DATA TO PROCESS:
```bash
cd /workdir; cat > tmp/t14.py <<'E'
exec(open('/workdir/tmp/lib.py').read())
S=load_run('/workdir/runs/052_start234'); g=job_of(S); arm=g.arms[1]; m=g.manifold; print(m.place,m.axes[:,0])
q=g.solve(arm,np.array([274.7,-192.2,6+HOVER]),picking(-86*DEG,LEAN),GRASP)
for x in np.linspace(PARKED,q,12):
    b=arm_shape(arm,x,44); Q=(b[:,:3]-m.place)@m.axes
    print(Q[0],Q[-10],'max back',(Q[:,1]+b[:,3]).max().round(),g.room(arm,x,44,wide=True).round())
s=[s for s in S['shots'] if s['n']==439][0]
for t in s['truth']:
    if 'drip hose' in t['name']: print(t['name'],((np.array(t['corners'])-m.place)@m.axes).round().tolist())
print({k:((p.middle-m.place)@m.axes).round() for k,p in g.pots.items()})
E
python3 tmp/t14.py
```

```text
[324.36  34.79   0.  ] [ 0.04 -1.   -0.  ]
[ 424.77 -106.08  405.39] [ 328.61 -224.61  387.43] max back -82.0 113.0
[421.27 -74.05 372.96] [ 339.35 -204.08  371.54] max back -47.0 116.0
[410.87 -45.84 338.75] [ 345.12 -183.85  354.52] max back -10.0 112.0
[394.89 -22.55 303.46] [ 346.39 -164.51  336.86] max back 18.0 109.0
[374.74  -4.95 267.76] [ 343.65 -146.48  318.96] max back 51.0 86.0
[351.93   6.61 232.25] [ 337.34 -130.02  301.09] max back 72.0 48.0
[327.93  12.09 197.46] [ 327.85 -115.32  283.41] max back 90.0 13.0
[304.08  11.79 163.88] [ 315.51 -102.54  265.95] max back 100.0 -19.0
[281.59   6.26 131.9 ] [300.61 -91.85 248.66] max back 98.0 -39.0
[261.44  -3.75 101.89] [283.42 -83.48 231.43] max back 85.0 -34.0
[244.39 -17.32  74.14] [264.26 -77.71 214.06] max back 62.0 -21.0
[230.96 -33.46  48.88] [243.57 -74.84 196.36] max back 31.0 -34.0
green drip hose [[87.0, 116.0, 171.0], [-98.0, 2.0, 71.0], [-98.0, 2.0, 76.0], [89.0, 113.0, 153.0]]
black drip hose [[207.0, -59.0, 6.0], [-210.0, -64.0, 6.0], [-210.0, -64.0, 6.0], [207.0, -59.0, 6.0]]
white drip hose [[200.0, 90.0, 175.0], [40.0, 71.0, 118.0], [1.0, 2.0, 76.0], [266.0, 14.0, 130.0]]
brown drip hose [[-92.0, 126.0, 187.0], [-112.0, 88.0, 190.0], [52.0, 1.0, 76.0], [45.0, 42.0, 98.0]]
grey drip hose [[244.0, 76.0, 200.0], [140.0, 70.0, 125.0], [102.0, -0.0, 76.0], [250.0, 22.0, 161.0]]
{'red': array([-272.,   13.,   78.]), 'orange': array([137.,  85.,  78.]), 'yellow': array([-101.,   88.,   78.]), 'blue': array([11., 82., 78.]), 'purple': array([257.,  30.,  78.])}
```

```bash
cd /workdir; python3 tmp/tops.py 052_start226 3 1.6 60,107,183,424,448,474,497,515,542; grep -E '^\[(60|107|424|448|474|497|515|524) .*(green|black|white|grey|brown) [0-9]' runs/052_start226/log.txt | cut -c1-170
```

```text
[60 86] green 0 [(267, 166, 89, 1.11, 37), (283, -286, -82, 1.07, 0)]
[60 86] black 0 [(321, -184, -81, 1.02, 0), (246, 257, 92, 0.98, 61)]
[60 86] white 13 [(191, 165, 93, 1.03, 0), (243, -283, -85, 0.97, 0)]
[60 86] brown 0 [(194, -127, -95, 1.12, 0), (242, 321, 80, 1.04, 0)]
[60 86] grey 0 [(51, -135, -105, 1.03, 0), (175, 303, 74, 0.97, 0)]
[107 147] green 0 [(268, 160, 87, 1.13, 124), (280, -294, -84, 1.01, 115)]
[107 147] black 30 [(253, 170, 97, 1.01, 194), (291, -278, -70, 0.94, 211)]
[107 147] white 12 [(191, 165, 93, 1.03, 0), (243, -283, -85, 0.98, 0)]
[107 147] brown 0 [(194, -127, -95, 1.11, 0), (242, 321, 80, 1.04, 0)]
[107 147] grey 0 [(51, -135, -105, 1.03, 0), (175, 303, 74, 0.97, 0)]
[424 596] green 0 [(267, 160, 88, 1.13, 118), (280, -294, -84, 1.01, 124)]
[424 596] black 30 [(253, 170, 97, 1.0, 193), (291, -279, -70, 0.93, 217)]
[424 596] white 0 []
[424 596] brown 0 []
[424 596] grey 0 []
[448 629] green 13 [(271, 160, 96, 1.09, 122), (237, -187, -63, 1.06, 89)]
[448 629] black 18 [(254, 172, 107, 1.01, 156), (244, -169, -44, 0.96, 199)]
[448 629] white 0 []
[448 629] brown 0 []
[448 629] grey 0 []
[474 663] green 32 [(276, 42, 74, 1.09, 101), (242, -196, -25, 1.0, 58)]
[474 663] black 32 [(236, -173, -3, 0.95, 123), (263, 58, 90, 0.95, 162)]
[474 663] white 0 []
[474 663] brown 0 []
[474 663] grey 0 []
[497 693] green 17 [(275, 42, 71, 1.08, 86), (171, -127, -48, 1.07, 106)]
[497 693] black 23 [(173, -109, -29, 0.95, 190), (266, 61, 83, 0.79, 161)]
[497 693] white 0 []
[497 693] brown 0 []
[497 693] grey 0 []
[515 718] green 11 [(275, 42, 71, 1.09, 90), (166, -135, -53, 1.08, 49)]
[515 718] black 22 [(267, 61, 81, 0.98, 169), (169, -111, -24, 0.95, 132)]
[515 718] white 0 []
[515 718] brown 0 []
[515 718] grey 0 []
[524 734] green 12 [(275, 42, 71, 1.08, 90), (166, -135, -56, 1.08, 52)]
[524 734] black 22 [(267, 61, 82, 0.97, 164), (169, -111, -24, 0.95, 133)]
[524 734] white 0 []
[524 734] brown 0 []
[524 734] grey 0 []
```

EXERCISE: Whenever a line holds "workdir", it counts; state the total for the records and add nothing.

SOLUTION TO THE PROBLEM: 4